Tuesday, August 05, 2008

Três filmes e uma crítica

Algumas vezes a gente tem tanta coisa para fazer que têm filme que pega poeira na lista de "para comentar". Resolvi limpar essa lista em três partes, começando por esse texto.

Falemos sobre Apocalypto, Desbravadores e 10.000 A.C.. Todos, já disponíveis em locadora.

O tempo é aquele que reina a espada, machado e o arco e flecha. Aqueles que dominam o conhecimento são personagens místicos, que falam com sabedoria quase sempre por metáforas incompreensíveis, prevendo o futuro com uma precisão assustadora. A história é sobre uma pequena aldeia ameaçada por forças incrivelmente mais poderosas e mostra a luta de um homem para salvar sua família, contra tudo e todos.

De que filme eu estou falando ? Dos três. Francamente, isso é decepcionante. Parece que vai chegar o tempo que será possível fazer resenhas apenas com ctrl+c e ctrl+v. Fica pior quando percebemos que os três tem a mesma tonalidade fotográfica (pelo menos na maior parte do tempo) e a mesma narrativa conceitual, ainda que cada um tenha um acabamento e corte diferente.

De qualquer forma, os três filmes não são iguais.

Apocalypto não é, em termos de qualidade, nem sombra do que foi a Paixão de Cristo de Mel Gibson, mais segue o mesmo estilo (inclusive na questão violência), ainda que em uma tonalidade diferente. Ele se passa na América, alguns dias antes da chegada do espanhóis a região. Trata com uma certa "realidade" (realidade sobre o ponto de vista de alguns historiadores) o que se passava aqui quando os espanhóis chegaram (é aquela questão: como alguns homens com arma de fogo mataram milhões de usuários de espadas ? Ainda que fosse possível, faltaria munição - e não, isso não é o filme, o filme é apenas com os nativos, só estou situando o cenário). A história é mesmo aquela contada acima, mas aqueles não gostam de muita fantasia, podem ficar despreocupados. O filme termina e você diz a si mesmo: "isso poderia ter acontecido" (Ei, tem aspas ali, você viu, né ?). A realidade mata a fantasia, mas fantasia sobra nos dois outros filmes.

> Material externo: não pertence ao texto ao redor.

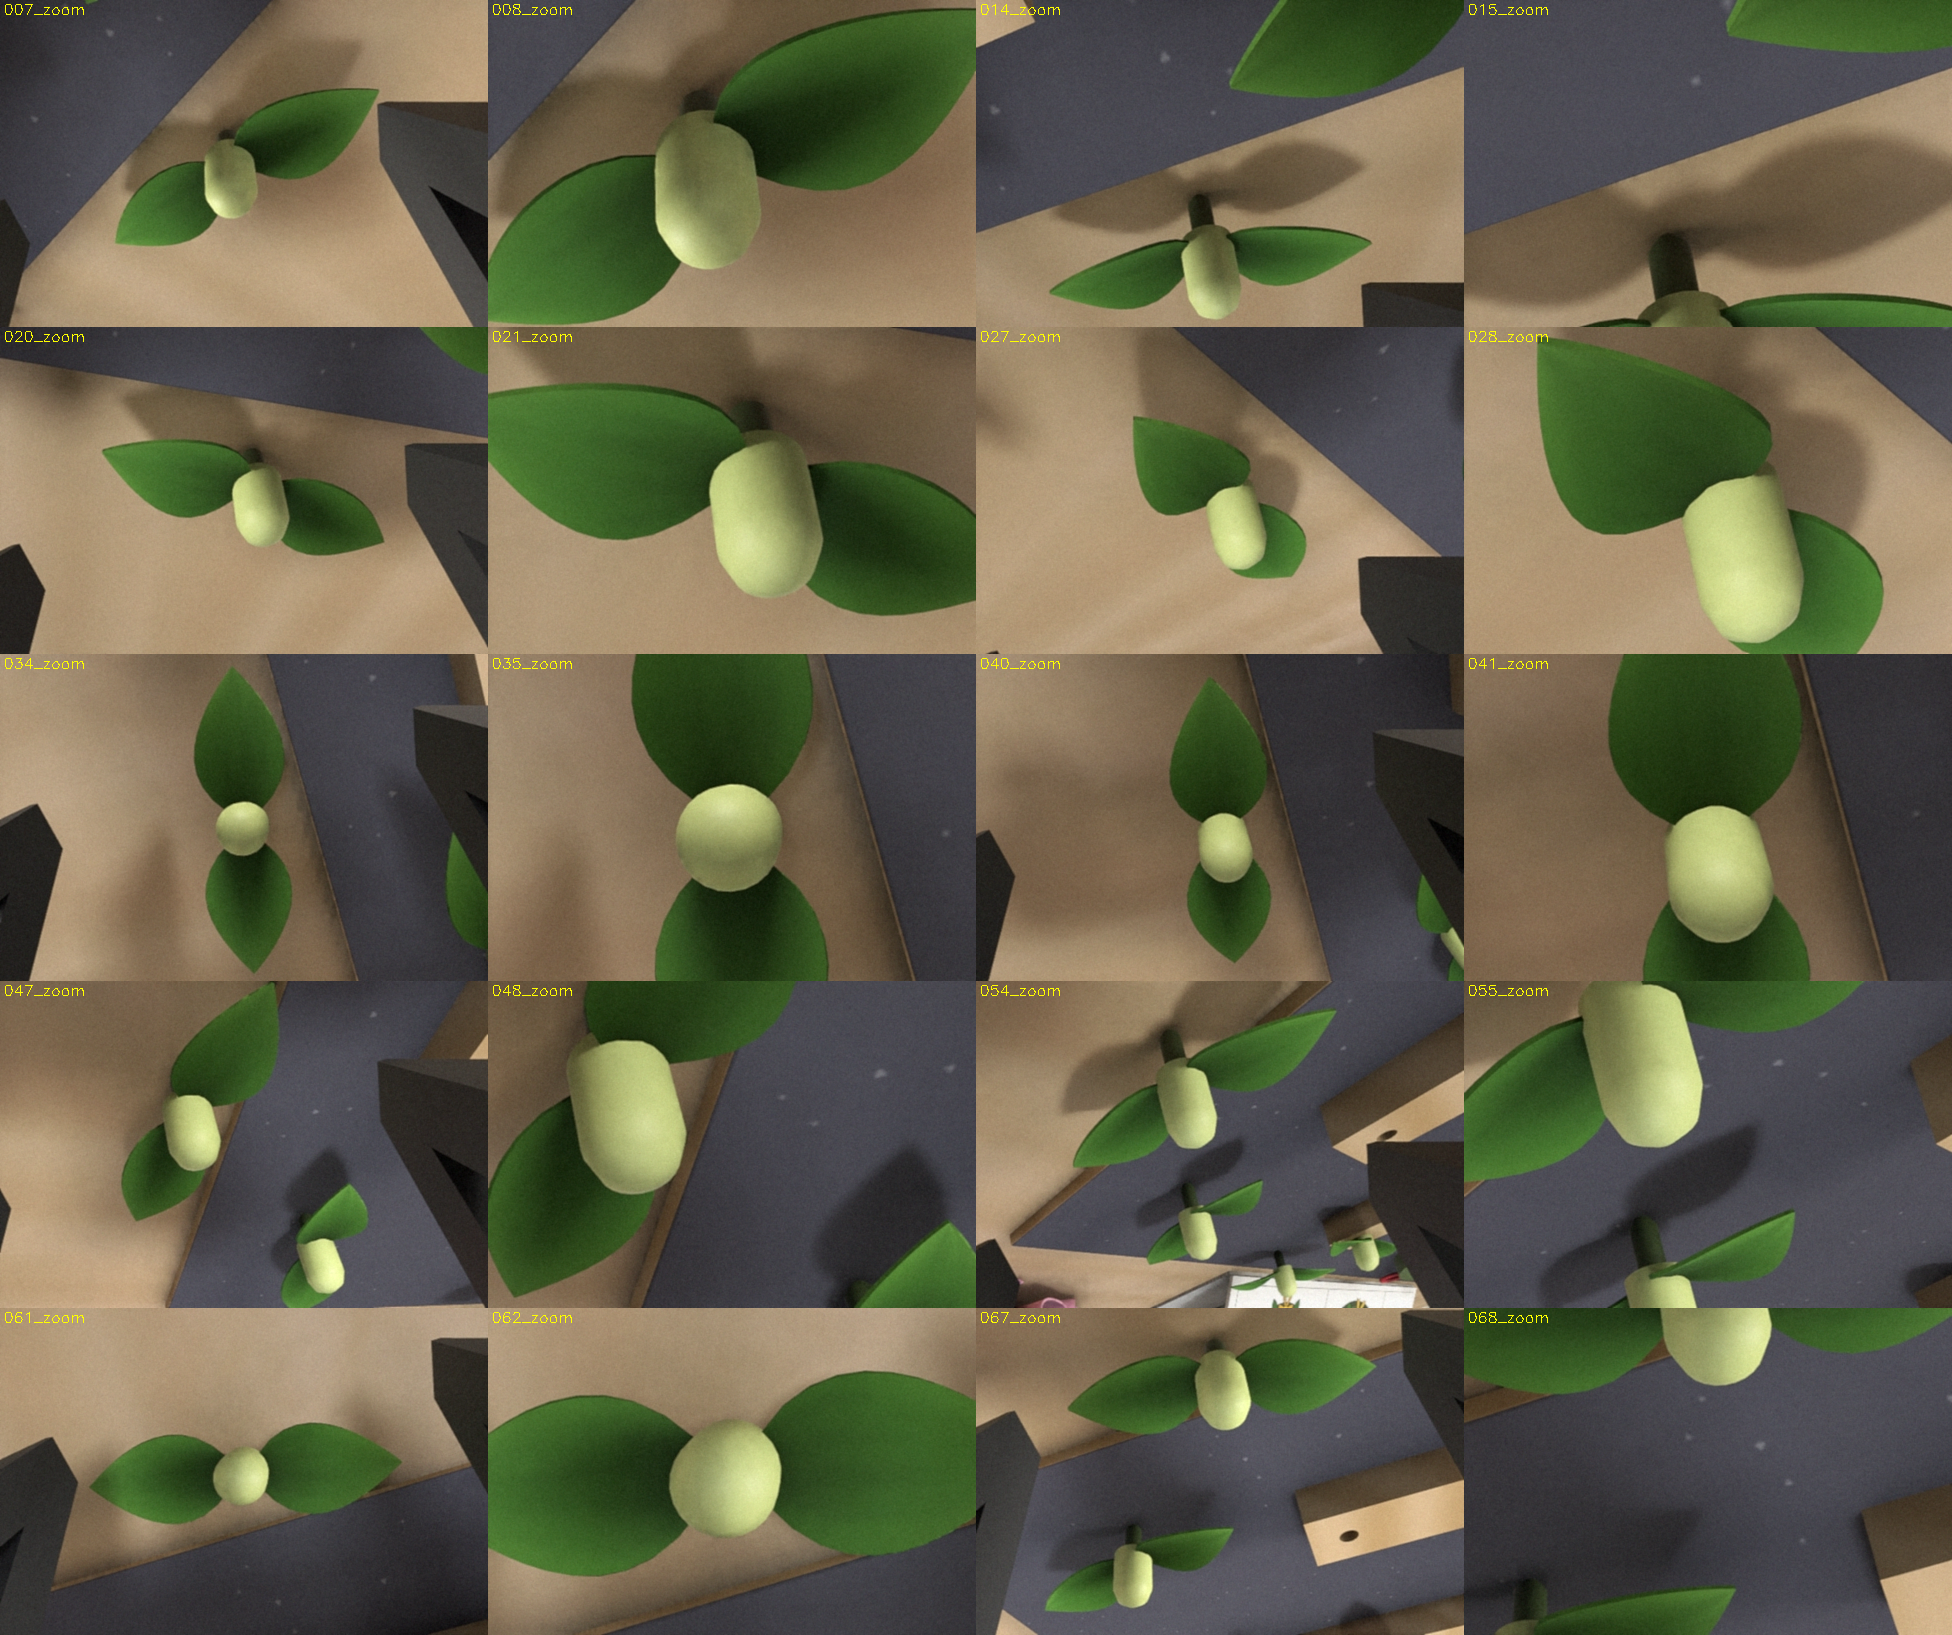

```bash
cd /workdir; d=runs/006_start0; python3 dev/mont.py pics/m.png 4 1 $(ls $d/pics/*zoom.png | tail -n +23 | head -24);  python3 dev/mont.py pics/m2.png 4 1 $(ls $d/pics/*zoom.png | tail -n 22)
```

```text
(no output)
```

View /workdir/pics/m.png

Desbravadores é um filme com um poster muito impressionante. Não se prende a uma América real, pelo contrário, deixa a imaginação fluir em uma hipótese velha da chegada do povo nórdico na América - mas tudo é completamente sem sentido - sob certo ponto, pelo menos. O retrato histórico aqui é apenas um efeito visual. Os acontecimentos são exagerados, extremos, bem ao estilo cinema pipoca. Não compromete muito - nem na narrativa - ainda que não seja algo que tenha o valido o ingresso de quem foi ao cinema ver o filme (e pensar que eu quase fiz isso !). Ainda assim, se gosta de ação com sangue e não quer prestar atenção em mais nada, esse é o seu filme. Ah ! Esse filme está cheio de "cenas comuns", ou seja, tem dezenas de situações que você já sabe o que vai acontecer porque já viu isso acontecer em vários outros filmes.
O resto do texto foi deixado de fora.